The Unconscious is the Discourse of the Other
According
to Jacques Lacan, all human desires and wishes are linked to some sort of lack
or absence. In fact, the absence or lack is desire. For example, when a baby
is aware that it is separate from his mother, the idea of ‘other’ becomes
significant and vital. The sense of ‘other’ takes place with the awareness of a
baby that it is different and separate from his mother. This feeling of
‘otherness’ and separation gives birth to anxiety, a sense of loss.
It
is important to note that Lacan turns to linguistics {Ferdinand de Saussure} at
this point. He asserts that all signifiers hint at this sense at ‘otherness’ or
lack. When we try to comprehend the meaning of any signifiers; it points at
some another signifiers. It gives no idea of the ‘signified’ or the ‘concept’.
For
Lacan, it is only a chain of signifiers, and actually there is no presence of
any ‘signified’. Owing to this lack of signified, this stream of signifiers is
constantly changing and shifting. There is no proper anchor to form stability
in order to fathom the depth of meaning.
The
human desires, wishes, and dreams dwell in the unconscious which produce a
chain of signifiers which constantly floats in the unconscious. For example, a
baby pines for a reunion with his mother and feels lack of completeness or
wholeness. But the baby has to separate from his other in order to form his own
identity in order to enter into a social system. In this way, the baby becomes
a separate individual of the society.
The
baby’s desires for wholeness and reunion remain unfulfilled and it resides in
his unconscious. His separation with his mother imparts a child a kind of
language which is therefore always associated with the loss and feeling of
separation. The desire of a mother’s language is itself about this loss and
sense of unfulfilled desire. Only signifiers do not convey an absolute meaning;
and they come to mind as a series of some other signifiers, appearing on the
surface one after another without a final meaning {signified}.
Elizabeth
Wright remarks, “Language
imposes a chain of words along which the ego must move while the unconscious remains
in search of the object it has lost.”
With
this Jacques Lacan relates language with desire and the unconscious. In the
unconscious desire is structured like a language. Here the signifier: mother stands
in contrast with the signified: Mother that the child will never get. In brief,
the unconscious gives the child a signifier: mother to the absence and to the
child’s desire for Mother {signified}.
Actually the child seeks the Mother
{signified} but he will never get it. The unconscious thus develops a language.
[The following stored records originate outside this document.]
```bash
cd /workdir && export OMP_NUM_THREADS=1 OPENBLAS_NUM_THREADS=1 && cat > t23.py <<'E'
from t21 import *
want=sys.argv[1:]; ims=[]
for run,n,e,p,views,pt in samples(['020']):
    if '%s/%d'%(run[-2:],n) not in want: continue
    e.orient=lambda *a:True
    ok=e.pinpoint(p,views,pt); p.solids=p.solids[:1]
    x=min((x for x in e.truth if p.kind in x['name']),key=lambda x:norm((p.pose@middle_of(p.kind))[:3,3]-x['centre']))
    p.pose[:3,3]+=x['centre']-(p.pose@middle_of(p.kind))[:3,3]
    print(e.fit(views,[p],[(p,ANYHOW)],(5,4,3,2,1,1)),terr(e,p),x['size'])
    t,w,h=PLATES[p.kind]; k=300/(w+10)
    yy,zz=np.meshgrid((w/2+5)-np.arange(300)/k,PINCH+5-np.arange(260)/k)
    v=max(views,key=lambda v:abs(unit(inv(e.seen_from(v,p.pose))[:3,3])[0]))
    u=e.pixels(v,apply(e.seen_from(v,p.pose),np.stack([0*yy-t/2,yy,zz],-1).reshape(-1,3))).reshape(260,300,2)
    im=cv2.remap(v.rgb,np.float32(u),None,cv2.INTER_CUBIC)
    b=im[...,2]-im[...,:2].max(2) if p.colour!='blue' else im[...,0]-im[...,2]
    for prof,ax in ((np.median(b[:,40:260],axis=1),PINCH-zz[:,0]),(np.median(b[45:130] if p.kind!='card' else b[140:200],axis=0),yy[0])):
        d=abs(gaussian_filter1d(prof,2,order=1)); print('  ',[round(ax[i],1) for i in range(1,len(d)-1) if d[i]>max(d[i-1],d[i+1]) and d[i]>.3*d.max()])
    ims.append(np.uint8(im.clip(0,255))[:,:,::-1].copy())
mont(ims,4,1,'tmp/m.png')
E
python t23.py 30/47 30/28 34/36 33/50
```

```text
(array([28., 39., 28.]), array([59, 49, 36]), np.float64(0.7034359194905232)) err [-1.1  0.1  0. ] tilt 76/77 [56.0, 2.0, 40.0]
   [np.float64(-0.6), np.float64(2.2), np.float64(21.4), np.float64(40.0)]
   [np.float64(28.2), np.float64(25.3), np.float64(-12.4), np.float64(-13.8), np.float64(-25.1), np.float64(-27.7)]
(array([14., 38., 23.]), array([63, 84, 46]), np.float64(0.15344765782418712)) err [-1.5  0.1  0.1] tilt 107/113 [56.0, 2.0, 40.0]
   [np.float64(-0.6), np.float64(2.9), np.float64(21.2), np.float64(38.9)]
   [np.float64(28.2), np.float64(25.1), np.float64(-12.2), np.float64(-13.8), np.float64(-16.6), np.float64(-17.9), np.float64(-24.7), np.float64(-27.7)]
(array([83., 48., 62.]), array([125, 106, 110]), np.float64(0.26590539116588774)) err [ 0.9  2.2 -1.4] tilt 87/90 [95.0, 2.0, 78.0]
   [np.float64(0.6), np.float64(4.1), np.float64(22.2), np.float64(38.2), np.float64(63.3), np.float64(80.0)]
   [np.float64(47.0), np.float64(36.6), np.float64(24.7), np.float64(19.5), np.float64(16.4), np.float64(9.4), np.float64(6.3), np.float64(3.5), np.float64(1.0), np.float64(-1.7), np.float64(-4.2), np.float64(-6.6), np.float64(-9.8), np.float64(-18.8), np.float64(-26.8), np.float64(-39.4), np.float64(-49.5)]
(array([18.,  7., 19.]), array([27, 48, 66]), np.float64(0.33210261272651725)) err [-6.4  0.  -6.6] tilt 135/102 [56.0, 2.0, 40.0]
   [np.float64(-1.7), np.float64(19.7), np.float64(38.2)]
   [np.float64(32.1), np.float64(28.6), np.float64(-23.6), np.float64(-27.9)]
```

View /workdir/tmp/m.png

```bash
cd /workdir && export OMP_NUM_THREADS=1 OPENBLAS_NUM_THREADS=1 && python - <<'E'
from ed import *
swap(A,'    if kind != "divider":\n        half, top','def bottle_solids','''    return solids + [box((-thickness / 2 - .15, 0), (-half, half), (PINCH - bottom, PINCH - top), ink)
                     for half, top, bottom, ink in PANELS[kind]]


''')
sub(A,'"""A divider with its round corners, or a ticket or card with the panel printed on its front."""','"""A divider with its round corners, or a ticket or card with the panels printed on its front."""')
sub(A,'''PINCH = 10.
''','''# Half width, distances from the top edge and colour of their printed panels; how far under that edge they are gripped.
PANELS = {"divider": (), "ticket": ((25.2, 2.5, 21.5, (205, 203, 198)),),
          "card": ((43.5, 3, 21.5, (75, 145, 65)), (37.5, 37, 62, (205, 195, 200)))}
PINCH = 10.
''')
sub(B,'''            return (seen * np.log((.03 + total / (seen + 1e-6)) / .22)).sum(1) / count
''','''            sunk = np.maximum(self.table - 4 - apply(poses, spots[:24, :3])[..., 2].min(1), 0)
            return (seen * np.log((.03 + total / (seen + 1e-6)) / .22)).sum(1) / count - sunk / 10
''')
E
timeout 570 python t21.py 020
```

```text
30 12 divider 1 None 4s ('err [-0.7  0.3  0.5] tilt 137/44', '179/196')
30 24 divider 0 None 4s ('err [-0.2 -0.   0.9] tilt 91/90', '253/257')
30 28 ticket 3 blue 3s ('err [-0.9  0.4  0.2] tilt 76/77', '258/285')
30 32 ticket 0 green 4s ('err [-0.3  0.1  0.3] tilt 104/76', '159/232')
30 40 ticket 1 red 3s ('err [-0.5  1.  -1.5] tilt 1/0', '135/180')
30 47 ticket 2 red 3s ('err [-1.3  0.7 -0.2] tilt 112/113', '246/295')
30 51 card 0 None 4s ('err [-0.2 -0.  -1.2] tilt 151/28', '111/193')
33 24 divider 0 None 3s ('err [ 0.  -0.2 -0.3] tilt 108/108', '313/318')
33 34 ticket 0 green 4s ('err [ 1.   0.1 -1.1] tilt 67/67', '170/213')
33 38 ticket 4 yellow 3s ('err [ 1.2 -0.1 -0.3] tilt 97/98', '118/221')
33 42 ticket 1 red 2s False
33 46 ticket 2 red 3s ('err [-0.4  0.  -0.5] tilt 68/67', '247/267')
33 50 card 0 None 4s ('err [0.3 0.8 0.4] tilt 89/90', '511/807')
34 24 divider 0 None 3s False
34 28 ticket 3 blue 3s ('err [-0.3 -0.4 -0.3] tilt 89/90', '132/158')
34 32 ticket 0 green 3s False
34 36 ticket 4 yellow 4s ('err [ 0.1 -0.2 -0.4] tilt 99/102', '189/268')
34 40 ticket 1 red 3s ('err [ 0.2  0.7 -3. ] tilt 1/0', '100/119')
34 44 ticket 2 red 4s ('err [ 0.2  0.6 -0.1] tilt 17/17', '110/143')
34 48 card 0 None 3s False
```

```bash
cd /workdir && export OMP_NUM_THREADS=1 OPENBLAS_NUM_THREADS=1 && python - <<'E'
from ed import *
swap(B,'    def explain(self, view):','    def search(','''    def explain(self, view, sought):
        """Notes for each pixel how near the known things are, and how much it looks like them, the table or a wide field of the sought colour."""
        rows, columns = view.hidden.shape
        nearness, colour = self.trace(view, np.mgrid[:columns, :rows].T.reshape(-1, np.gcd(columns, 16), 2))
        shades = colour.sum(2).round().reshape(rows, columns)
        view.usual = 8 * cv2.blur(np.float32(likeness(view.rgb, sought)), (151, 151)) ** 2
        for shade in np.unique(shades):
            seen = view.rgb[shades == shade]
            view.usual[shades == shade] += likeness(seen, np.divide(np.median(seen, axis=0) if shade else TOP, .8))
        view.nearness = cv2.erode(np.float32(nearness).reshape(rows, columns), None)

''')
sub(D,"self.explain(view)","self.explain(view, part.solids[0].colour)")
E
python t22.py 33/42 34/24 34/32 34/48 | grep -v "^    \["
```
Thus the language comes from the outside. The unconscious is not chaotic and
jumbled and it is full of repressed desires and wishes.
Lacan and Saussure:
According
to Ferdinand de Saussure, the
relationship between a word and a physical object is arbitrary and it not
inherent. But it is maintained by social agreement and convention. Saussure
pointed out that we recognize one signifier from the other due to differences
in them. Lacan thinks that the unconscious holds only signifier that refers to
some other signifier whereas Saussure
in his work “Course in General Linguistics”
{1916} states that a sign is a
combination of a signifier and a signified.
According
to Lacan, each signifier has meaning because there is difference in each
signifier. Each signifier differs from the other. He states that a signifier
merely refers to itself; and it does not refer to anything else outside it. The
absence of signified deprives the system of firmness and stability.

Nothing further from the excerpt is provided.